Chocolate cakes have featured massively in recent months, but in August I only baked a few. First was my Sticky Orange Chocolate Cake, made for a food bank client. Here’s how it came about:

I also made a larger version:

Each Friday morning our church hosts a coffee morning for the Ukrainian families that we have in our area, many of whom are food bank clients. I’ve baked two or three things for them each week. I even found a couple of Ukrainian recipes, but they didn’t come out as well as I’d hoped. We get the full range of ages meeting with us each week and I’ve had nice conversations – albeit very “stilted” due to the language differences. One middle aged lady was a caterer before she left. She admires my cakes and has also baked a “Napoleon” for me. When she told me, I thought I was mis-hearing or she had got it wrong, but not so: a “Napoleon” is a lovely layered cake. Here are some of the things I’ve baked for these mornings:

Some time ago I made a batch of Rum Babas, which were delicious. I wanted something similar but with a different flavour. Brandy came to mind (as it often does) and so did whisky, but then I thought, Limoncello. And what a good choice it was too. Have a look…better still find the recipe and try my Limoncello Babas.

I’ll round off this month with a few bakes that didn’t quite fit into any of the above categories or paragraphs. First will be my Cherry & Pecan Flapjacks. I used one of my good basic mixes, but the two additions worked really well together: cherries for moistness, pecans for texture, both for taste. Another successful combination was in the Pear and Marzipan Cake that I baked for one of our church visits to a local care home.

Finally, you might be wondering why this month’s review only has a few pictures of bread, but other than the usual excellent rustic sourdoughs the only “different” bread I baked was a Pane Toscana (Tuscany bread). Actually, it was rather disappointing. In Tuscany they prefer their bread to be neutral in flavour (AKA plain) to allow all the other flavours in the meal stand out. Hence, the recipe did not include salt. Not to my taste; if I bother making it again I’ll definitely add salt.

Sorry, didn’t mean to end by moaning. Let’s finish with a couple of nice “Derbyshire in August” pictures.

Happy Baking everyone

I wish you well

and hope you come back next month

(or before)

Looking back at July

Early Morning in Derbyshire, looking down on Cromford from the High Peak Trail

July was a month jam packed with birthday cakes. Actually, I didn’t use much jam; a more accurate expression would be “chocolate packed”. Considering we had the hottest UK day on record it may not have been the wisest of choices, but birthdays and chocolate seem to be synonymous. I think I made about ten or twelve altogether, but I’ll not post them all here, just a selection. Early in the month I made an orange filled chocolate cake, but as I used the recipe so many times with variations I ended up calling it my Adaptable Chocolate Cake.

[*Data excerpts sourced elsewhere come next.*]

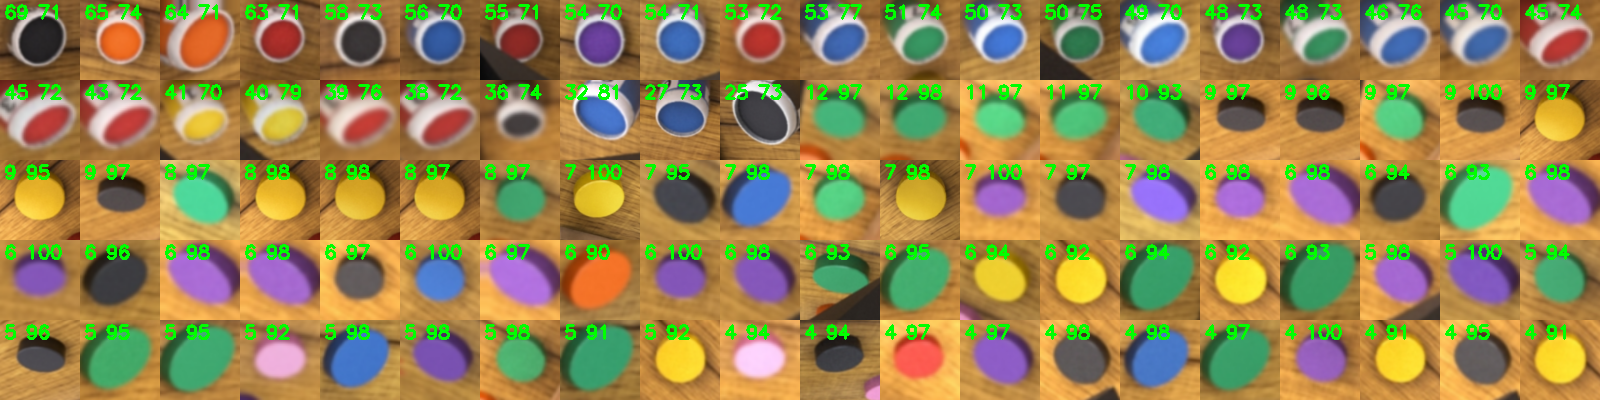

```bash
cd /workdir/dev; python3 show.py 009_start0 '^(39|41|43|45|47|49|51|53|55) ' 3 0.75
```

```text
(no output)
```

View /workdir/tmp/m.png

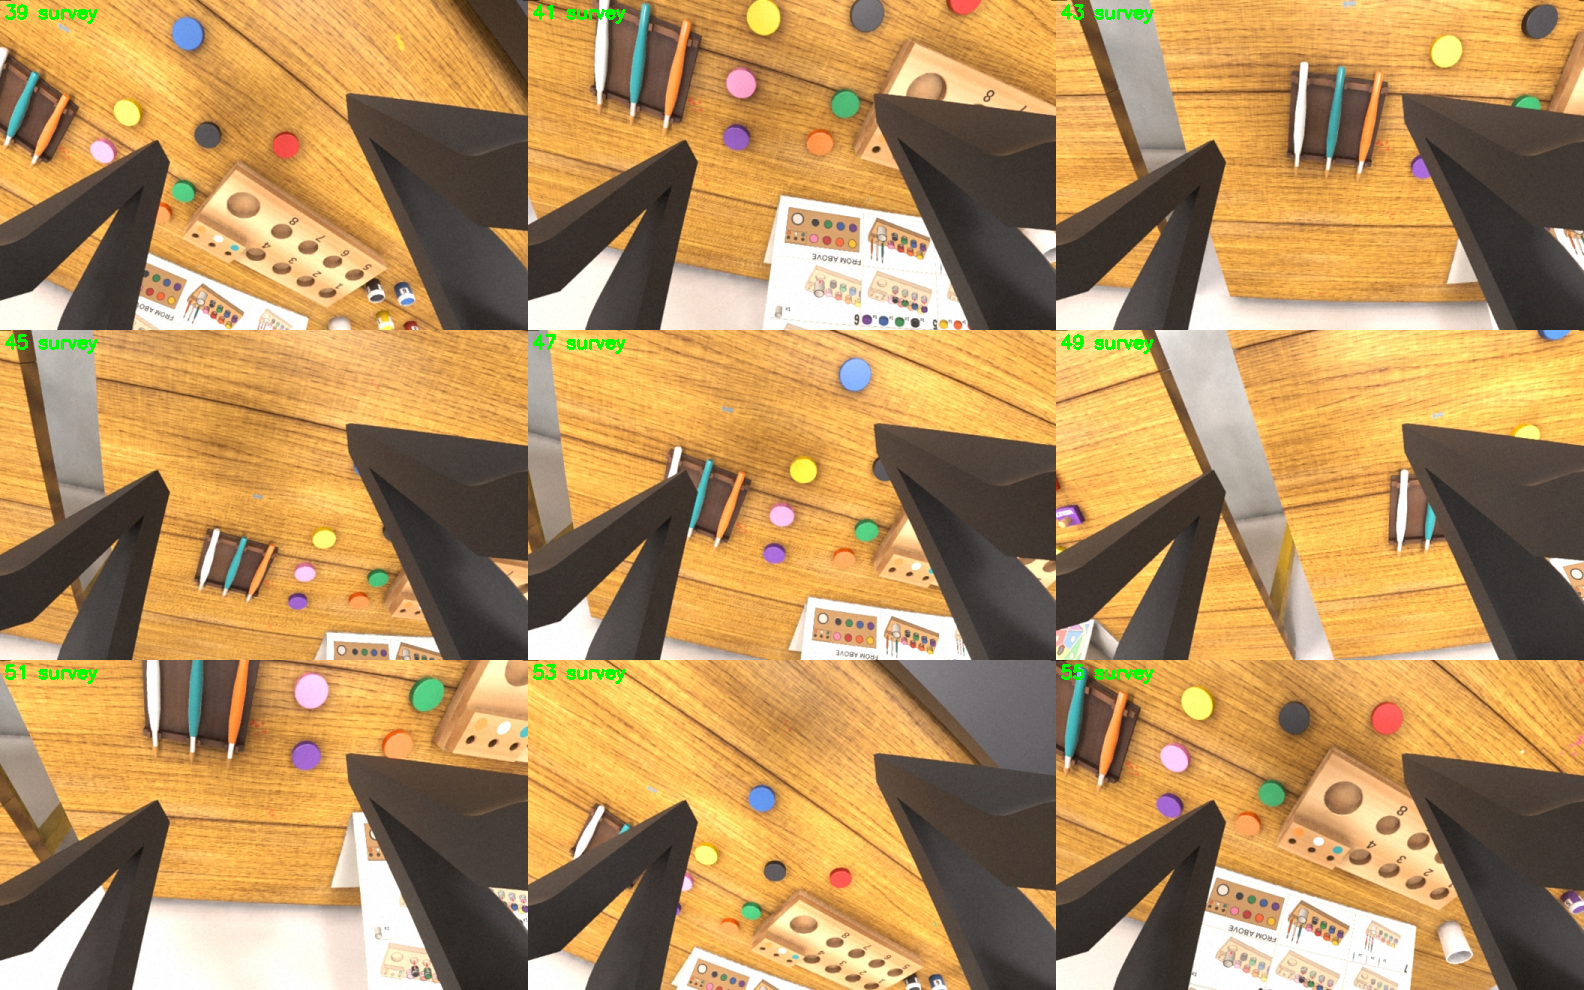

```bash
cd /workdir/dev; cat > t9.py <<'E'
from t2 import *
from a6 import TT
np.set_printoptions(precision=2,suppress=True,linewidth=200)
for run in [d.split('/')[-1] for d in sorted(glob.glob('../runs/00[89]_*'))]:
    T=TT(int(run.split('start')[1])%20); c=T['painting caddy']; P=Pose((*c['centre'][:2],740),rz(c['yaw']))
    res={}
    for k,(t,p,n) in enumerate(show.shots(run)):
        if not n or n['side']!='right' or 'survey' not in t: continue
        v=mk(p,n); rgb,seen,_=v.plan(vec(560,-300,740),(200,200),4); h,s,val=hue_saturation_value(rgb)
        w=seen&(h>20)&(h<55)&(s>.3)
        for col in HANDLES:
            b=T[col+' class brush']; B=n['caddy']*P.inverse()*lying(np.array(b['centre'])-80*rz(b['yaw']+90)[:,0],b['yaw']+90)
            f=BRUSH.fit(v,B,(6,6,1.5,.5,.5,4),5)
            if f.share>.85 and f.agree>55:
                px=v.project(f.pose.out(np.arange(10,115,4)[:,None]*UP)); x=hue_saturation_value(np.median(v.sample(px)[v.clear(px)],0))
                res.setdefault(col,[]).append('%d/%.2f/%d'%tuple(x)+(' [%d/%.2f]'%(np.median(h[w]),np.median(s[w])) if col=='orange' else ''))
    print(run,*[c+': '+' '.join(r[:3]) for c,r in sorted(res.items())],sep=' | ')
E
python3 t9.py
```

A friend’s son had his tenth birthday in July and I’ve often wanted to make one of those cakes with sweets hidden inside, which – hopefully – pour out when the cake is cut. And, sure enough, my Chocolate Fudge Cake with Secret Smarties did just that.

Then – a bit like Picasso having a pink period (or was it blue?) – I had a fizzy cola period and made a whole host of fizzy cola cakes – still chocolate ones of course. First was my Cherry Cola Chocolate Cake for school colleagues. Then we had a baptism at church followed by a shared meal and it was also the birthday of the friend being baptised. This definitely called for a bigger cake, hence my Four Layer Chocolate Cola Cake.

And – believe it or not three more birthdays happened, so I tweeked the recipe and varied the toppings.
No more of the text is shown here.